Notable Quotes & Memorable Moments
-
On Japan Ending Free Money:
“The era of borrowing from Japan for nothing is over.”
(C, 05:49) -
On Volatility and Bitcoin’s Unique Positioning:
“When risk is repriced over the weekend, what gets repriced first? Of course Bitcoin does. It trades 24/7, it’s going to get repriced.”
(C, 07:13) -
On Poor Explanations for the Weekend Crash:
“People always desperately… search for a reason. What happened over the weekend? Well, the answer is… someone orchestrated, looked at what was going on… this is the sort of thing that is manipulative.”
(A, 27:03/29:52) -
On Political Reality and Inflation:
“They are mathematically trapped. They must add liquidity or we don’t have money to buy the bonds that we’re issuing to pay the debt that we refuse to give up. That’s the issue.”
(C, 39:11) -
On Asset Ownership & the K‐Shape Economy:
“If you do not own assets in this country, you’re going to be left behind."
(C, 39:11) -
On MicroStrategy as a Trading Proxy:
“If you believe Bitcoin is almost bottomed out and you want a little bit of extra juice, then MicroStrategy would likely be one of the names to hold.”
(C, 66:54)
Key Timestamps
- [01:04] – Global morning market wrap: Fed politics, Black Friday data, equities, and gold
- [05:49] – Japan’s yield hike and its effect on global liquidity
- [11:53] – How end of Fed QT and misunderstood liquidity flows triggered leverage shakeout
- [17:32] – Recalling August 2024’s yen carry trade blow-up and market caution
- [20:48] – End of the Bitcoin four-year cycle? Bitcoin as a liquidity barometer
- [27:03] – Market narrative chasing vs. actual drivers (manipulation and liquidity)

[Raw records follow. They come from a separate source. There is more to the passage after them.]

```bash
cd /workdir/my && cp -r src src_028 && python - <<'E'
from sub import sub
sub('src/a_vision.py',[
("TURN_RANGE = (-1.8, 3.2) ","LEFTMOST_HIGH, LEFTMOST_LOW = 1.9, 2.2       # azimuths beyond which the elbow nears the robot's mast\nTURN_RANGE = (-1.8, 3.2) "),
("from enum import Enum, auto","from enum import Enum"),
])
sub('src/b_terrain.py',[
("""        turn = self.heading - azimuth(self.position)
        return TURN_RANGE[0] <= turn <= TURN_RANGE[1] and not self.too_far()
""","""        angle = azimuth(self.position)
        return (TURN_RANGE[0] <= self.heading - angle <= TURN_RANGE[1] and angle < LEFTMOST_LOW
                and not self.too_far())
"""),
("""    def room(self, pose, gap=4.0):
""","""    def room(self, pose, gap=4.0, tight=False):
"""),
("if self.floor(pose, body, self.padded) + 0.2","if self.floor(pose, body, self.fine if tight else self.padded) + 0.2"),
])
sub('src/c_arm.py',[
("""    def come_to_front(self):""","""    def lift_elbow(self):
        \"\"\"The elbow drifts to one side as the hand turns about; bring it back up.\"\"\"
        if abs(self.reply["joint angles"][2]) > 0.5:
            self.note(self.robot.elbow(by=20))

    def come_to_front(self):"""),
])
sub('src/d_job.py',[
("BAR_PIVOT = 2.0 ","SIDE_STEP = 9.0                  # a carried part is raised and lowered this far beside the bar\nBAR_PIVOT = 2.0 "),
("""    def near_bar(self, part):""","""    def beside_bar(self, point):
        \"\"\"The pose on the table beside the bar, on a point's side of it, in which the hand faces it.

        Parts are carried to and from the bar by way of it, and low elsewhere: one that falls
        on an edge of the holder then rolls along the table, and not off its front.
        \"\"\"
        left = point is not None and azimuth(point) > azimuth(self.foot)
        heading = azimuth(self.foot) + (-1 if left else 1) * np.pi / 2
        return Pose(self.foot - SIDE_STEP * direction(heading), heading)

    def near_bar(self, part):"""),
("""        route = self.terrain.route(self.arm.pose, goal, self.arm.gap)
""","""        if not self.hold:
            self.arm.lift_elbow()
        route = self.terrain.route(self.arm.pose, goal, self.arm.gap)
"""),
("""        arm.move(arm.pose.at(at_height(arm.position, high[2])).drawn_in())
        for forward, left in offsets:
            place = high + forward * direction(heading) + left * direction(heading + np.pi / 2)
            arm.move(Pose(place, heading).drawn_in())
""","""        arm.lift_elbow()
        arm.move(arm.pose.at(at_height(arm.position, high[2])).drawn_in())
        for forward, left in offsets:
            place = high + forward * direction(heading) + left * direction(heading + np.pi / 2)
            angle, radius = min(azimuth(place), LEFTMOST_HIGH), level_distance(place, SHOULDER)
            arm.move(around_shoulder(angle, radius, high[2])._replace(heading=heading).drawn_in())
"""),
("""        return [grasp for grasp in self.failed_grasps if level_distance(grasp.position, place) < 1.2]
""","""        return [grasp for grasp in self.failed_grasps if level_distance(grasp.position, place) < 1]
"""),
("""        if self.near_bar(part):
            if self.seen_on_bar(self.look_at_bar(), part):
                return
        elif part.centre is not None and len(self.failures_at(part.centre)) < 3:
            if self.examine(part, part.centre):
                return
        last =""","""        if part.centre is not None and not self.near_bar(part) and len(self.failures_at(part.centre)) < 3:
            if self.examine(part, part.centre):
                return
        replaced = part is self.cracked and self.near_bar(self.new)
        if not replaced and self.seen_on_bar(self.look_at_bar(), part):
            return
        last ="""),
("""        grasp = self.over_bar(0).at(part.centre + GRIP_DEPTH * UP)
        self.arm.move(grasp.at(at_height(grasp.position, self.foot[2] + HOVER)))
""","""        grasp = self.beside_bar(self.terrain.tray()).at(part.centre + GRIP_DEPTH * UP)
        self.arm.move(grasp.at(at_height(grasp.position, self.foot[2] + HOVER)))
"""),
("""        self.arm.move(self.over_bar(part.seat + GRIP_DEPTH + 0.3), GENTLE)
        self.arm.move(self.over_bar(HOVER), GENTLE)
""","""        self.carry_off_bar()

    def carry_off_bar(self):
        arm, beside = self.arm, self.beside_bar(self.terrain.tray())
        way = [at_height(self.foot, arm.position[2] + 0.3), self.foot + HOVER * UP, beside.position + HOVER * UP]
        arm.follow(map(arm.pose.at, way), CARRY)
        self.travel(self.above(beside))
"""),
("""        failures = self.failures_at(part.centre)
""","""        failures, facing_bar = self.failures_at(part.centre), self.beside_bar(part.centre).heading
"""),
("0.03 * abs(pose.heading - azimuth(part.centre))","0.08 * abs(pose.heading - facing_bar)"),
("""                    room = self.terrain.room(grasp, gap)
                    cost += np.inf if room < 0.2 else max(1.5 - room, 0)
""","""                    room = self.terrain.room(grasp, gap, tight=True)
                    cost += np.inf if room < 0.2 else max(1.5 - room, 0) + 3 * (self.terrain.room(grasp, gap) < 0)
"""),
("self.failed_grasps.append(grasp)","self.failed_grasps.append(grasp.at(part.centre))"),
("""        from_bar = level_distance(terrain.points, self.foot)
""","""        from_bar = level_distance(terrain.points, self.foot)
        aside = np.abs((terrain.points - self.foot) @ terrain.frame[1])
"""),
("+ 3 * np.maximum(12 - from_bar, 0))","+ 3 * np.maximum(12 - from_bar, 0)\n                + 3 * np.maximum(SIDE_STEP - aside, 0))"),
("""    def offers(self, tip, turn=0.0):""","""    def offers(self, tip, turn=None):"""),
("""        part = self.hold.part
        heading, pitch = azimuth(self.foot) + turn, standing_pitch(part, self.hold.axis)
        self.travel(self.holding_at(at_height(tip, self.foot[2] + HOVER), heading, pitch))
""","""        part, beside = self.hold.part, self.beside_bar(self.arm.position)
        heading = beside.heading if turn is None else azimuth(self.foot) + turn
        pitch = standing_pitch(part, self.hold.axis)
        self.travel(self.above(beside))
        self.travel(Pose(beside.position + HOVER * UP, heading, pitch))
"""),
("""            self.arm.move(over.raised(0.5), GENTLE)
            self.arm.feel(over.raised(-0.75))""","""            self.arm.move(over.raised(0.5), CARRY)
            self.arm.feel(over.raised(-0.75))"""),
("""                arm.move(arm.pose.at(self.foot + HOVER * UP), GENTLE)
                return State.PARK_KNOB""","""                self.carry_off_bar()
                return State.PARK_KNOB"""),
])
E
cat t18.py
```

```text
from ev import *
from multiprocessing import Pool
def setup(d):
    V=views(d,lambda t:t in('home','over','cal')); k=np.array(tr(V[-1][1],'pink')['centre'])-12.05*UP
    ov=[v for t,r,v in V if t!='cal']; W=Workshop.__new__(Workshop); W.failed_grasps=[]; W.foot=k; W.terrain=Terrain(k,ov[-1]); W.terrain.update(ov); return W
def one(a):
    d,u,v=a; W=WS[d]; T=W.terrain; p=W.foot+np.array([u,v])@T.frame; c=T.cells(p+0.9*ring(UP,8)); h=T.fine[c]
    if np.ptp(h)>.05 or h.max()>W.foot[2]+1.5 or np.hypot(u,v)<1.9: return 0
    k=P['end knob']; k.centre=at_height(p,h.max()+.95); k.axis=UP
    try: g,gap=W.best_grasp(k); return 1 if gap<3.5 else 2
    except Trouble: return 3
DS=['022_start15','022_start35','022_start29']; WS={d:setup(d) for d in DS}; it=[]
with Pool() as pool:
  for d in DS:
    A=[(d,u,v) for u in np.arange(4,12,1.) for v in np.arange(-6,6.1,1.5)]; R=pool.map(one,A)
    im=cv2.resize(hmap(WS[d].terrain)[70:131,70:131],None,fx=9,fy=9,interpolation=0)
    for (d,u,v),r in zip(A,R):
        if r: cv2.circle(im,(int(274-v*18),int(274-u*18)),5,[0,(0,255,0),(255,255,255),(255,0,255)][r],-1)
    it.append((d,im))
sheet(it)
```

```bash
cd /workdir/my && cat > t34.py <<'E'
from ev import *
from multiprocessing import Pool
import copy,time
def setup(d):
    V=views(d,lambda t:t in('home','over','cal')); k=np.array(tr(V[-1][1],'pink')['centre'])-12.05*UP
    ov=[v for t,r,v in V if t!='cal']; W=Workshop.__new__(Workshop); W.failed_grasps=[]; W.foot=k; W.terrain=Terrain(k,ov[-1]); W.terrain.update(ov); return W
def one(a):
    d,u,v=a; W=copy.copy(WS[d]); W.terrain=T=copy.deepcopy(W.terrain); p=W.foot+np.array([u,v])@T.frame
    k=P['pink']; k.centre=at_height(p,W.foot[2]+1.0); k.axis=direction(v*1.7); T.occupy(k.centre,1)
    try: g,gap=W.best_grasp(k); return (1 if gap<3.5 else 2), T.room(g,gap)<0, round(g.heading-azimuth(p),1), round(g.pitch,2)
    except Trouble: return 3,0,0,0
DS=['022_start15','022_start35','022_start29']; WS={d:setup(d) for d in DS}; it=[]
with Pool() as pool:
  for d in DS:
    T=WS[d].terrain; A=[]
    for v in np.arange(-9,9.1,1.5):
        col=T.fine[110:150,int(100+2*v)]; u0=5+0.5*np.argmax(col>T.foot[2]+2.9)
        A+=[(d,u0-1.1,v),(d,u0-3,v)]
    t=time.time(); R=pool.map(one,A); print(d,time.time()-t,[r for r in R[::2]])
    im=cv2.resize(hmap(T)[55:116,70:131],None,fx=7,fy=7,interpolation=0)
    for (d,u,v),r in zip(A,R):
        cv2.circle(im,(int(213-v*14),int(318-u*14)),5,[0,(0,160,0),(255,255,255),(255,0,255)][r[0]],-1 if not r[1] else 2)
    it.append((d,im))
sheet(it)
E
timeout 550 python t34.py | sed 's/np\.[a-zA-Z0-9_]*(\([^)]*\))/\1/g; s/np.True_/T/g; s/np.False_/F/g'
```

- [36:05] – Macro cycle worries, political incentives, and fed stacking
- [39:11] – Structural deficit trap, inflation as top political risk
- [47:25] – Black Friday sales: Consumer health and strategic buying
- [52:13] – Gold and Treasuries: The evolving “risk asset” definition
- [58:53] – Structural shift in global demand for US treasuries vs. gold
- [66:54] – MicroStrategy as leveraged Bitcoin exposure; risk warnings
Tone & Style
The discussion balances expert macroeconomic analysis and market structure with traders’ on-the-ground observations and a wry, skeptical take on media narratives. Panelists are frank, intellectually rigorous, and sometimes blunt—repeatedly advising caution to those using too much leverage.
Takeaways for Listeners
- Bitcoin’s weekend crash was more structural and levered, not systemic or driven by exogenous macro panic.
- Global liquidity environment is shifting fast—Japan’s policy pivot removes “free money” but increases pressure on Western central banks to supply liquidity.
- Gold is surging as a favored defensive asset amid structural fiscal and monetary problems.
- Caution is warranted for non-professional traders—volatility is likely to persist and big swings can be engineered by a small set of market actors.
- Election-year politics will likely drive monetary easing, but structural debt traps mean genuine solutions are elusive.
- Long-term Bitcoin investors should “zoom out” and not overreact to short-term volatility, but be prepared for continued turbulence.
- MicroStrategy offers levered exposure to bitcoin but comes with heightened risk on drawdowns.
Final Thoughts
The episode offers a sophisticated, clearsighted look at the interplay between bitcoin’s idiosyncratic price action, global liquidity shifts, and the political economy of central banking as we head into a pivotal election year. The panel agrees: while narratives swirl and short-term volatility reigns, the underlying drivers—liquidity, monetary policy, and political constraints—still call for humility, discipline, and a long view.